Fennelly Fallout: File shredding ‘need to be investigated’
The Fine Gael minister confirmed the issues have caused cabinet concern after they were unearthed in the 300-page interim report into Ireland’s one-time most senior garda’s controversial departure in March 2014.
On Tuesday, the long-awaited report into the situation found that Mr Callinan asked a junior officer to dispose of between eight and 10 black plastic bags filled with “personal” files from his office when he suddenly left on March 25, 2014.
The papers, which Fennelly said included Mr Callinan’s 2013 diary, were subsequently shredded on April 4, 2014, and cannot be retrieved. The same report also found that a SIM card from Mr Callinan’s official Garda mobile phone is missing and believed to have been destroyed, meaning no records of texts or phone calls during a key political period can be examined. Mr Callinan, who told the report he regularly communicated by text, was initially unable to locate the mobile phone.
General information about the device held by the phone service’s operator — known as metadata — shows the phone continued to be used until April 16, 2014 — a month after Mr Callinan’s controversial retirement — before being cancelled on May 30.
Responding to ongoing questions about the missing documentation yesterday, Ms Fitzgerald said the issues will have to be “examined” and that answers must be provided.

“I do agree, we do need to examine that,” she said. “The gardaí will be looking at the Fennelly report and certainly I do need to see what the practice is and we do need to examine it. It would have been helpful if they [the files and phone records] were available, quite clearly.”

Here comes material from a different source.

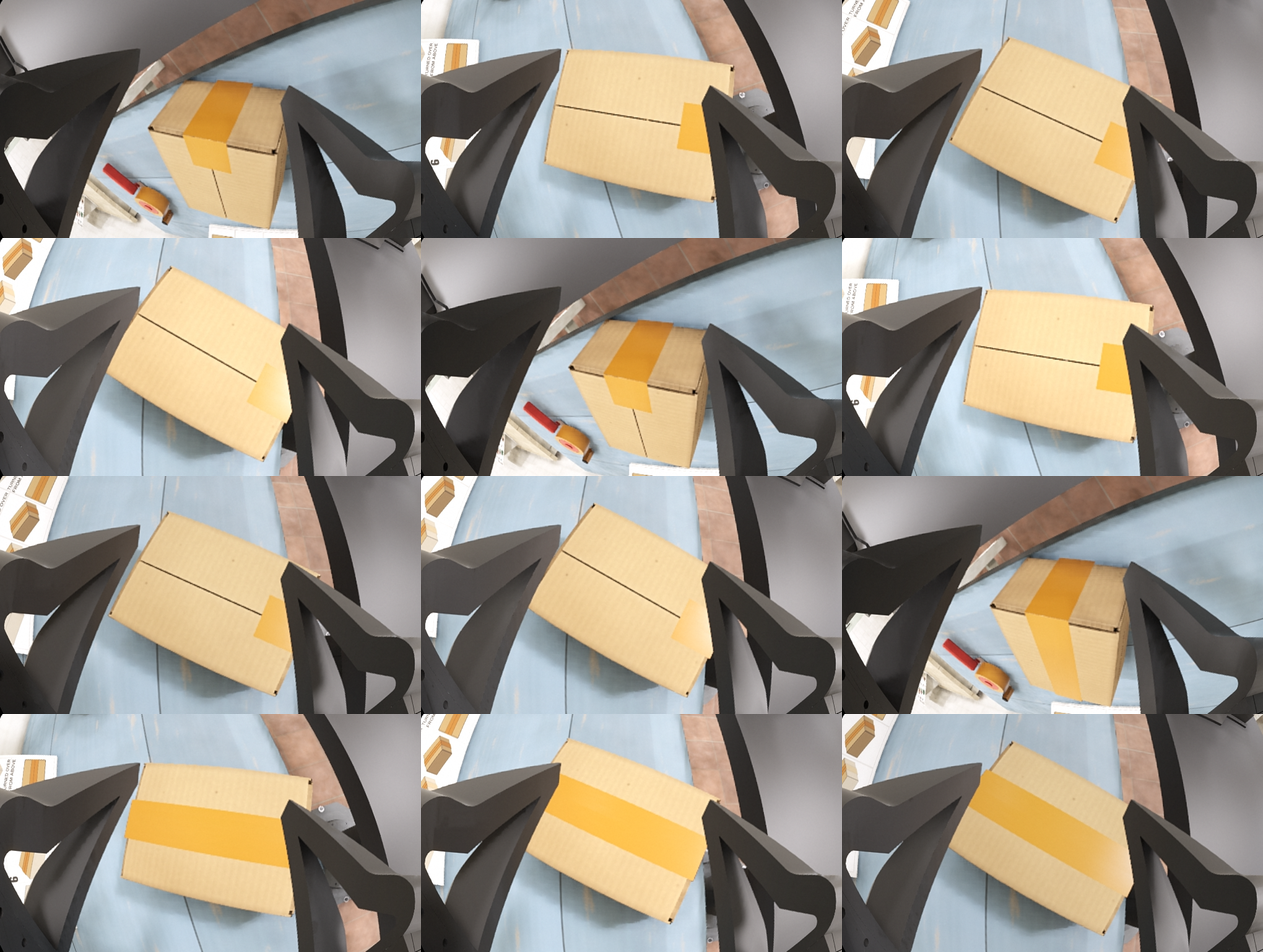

The comments came after Renua Ireland leader and former Fine Gael TD Lucinda Creighton said at her party’s inaugural pre-Dáil ‘think-in’ in Dublin on Thursday that she will make a formal complaint to gardaí about the situation if no action is taken. She said the matter “merits a full investigation” and that she will force one to happen if it does not independently occur.
“I’ll be making contact with the [new] Garda Commissioner [Nóirín O’Sullivan],” she said. “All I’m aware of are very, very serious allegations and if they are true then I think it absolutely merits a full investigation.”
Fianna Fáil leader Micheál Martin said on Thursday at the publication of a motion of no confidence in Taoiseach Enda Kenny over the wider Fennelly affair that the matter is “not the real target, not the real issue here, let’s be honest”.

However, responding to questions at the launch of five general election candidates for the newly formed Social Democrats, Catherine Murphy TD said the findings of the report are “deeply at odds with how it was spun the day it was published”.
Her party colleague and former Labour TD Roisin Shortall said the junior coalition member should have “stood up and spoken out” over the affair, adding Labour have a responsibility to ask “serious questions” of Fine Gael.
Meanwhile, Sinn Féin justice spokesman Pádraig Mac Lochlainn has claimed the Fennelly report’s findings show the current policing authority bill needs to be amended to take account of still unresolved issues. “The policing authority bill in its current form is fatally flawed,” he said.